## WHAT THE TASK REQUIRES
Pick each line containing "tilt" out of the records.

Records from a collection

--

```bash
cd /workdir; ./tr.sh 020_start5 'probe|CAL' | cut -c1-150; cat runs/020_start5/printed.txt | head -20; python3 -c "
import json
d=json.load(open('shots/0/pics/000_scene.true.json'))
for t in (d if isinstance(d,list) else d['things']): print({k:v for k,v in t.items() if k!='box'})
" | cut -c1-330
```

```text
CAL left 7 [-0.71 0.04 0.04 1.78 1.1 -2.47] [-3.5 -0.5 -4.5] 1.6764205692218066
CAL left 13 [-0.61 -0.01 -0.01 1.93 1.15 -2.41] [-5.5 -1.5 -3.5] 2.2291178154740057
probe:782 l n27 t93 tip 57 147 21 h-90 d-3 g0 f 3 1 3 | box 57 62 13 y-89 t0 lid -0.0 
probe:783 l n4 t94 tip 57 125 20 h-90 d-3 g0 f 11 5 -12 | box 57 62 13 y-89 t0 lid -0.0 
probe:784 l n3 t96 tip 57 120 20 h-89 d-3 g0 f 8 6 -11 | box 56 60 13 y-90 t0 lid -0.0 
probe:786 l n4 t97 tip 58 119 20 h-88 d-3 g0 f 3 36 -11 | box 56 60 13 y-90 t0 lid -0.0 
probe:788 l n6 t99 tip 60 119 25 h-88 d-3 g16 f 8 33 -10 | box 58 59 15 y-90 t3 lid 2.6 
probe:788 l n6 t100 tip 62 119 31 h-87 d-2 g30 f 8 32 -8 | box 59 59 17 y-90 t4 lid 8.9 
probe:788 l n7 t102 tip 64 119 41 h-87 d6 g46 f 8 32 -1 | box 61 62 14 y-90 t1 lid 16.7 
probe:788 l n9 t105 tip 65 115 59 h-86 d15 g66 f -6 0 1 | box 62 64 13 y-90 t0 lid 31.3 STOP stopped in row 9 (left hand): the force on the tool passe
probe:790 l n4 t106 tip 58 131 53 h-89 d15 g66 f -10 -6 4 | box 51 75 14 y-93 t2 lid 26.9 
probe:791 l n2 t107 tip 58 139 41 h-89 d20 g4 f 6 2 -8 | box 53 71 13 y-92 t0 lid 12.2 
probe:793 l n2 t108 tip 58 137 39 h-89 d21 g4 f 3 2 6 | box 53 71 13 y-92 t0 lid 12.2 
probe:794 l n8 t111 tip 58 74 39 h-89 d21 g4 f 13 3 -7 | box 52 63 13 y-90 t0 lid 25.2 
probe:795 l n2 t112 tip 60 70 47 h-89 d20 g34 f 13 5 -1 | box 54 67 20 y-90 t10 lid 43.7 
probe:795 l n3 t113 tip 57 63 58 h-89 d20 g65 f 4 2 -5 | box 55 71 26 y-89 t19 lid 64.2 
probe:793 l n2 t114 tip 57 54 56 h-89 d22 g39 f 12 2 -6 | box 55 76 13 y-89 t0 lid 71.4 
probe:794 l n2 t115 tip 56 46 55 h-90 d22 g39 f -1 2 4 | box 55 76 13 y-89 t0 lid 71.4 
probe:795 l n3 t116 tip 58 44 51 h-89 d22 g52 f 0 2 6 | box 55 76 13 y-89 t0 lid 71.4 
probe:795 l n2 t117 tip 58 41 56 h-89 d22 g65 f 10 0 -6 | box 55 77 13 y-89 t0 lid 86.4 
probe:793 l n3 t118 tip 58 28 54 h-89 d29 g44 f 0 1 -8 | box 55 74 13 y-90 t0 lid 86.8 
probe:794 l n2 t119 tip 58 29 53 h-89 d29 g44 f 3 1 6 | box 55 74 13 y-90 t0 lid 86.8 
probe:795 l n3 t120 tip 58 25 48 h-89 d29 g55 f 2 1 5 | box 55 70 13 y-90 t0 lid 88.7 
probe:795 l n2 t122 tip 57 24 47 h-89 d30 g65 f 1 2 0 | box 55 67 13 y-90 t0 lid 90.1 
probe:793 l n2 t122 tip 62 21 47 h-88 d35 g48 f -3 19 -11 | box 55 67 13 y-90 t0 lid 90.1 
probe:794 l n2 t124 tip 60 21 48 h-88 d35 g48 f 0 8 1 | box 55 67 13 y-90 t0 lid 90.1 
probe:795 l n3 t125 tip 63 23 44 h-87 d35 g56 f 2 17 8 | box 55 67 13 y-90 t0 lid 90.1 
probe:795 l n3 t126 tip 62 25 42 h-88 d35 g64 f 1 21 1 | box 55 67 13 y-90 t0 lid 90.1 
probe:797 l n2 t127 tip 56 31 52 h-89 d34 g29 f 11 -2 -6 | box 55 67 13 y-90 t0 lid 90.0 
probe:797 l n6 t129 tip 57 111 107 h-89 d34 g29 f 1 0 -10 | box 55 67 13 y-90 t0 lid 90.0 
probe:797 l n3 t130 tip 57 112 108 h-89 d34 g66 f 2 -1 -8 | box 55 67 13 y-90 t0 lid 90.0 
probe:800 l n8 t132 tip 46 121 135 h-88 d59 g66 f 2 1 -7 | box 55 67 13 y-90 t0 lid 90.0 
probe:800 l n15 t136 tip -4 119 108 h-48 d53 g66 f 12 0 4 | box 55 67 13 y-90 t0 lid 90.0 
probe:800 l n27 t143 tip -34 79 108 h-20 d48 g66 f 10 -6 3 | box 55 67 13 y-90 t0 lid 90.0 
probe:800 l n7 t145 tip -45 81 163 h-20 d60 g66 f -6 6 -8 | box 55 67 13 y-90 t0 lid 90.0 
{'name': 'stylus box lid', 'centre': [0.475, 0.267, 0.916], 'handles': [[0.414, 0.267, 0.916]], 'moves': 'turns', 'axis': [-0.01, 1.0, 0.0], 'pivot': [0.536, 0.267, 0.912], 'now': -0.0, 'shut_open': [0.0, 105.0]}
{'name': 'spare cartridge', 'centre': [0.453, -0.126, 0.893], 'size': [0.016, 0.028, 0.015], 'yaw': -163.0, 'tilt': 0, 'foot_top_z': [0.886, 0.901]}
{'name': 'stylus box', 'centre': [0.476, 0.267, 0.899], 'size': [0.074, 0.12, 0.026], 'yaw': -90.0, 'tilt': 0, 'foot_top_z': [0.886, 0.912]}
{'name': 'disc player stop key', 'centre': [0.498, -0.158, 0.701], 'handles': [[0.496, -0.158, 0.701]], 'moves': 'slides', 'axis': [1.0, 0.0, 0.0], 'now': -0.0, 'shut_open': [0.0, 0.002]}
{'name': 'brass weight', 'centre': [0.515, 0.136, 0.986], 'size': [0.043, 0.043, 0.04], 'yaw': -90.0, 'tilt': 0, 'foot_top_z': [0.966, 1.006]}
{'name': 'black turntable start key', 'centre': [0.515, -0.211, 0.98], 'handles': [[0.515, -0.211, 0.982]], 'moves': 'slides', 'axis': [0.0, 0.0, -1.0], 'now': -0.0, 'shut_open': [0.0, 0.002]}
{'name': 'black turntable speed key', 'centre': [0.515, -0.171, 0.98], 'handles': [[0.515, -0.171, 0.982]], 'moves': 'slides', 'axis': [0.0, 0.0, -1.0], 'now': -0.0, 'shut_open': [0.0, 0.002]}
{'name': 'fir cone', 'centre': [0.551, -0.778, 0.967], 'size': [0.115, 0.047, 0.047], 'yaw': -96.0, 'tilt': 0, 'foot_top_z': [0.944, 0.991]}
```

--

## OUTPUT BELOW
{'name': 'spare cartridge', 'centre': [0.453, -0.126, 0.893], 'size': [0.016, 0.028, 0.015], 'yaw': -163.0, 'tilt': 0, 'foot_top_z': [0.886, 0.901]}
{'name': 'stylus box', 'centre': [0.476, 0.267, 0.899], 'size': [0.074, 0.12, 0.026], 'yaw': -90.0, 'tilt': 0, 'foot_top_z': [0.886, 0.912]}
{'name': 'brass weight', 'centre': [0.515, 0.136, 0.986], 'size': [0.043, 0.043, 0.04], 'yaw': -90.0, 'tilt': 0, 'foot_top_z': [0.966, 1.006]}
{'name': 'fir cone', 'centre': [0.551, -0.778, 0.967], 'size': [0.115, 0.047, 0.047], 'yaw': -96.0, 'tilt': 0, 'foot_top_z': [0.944, 0.991]}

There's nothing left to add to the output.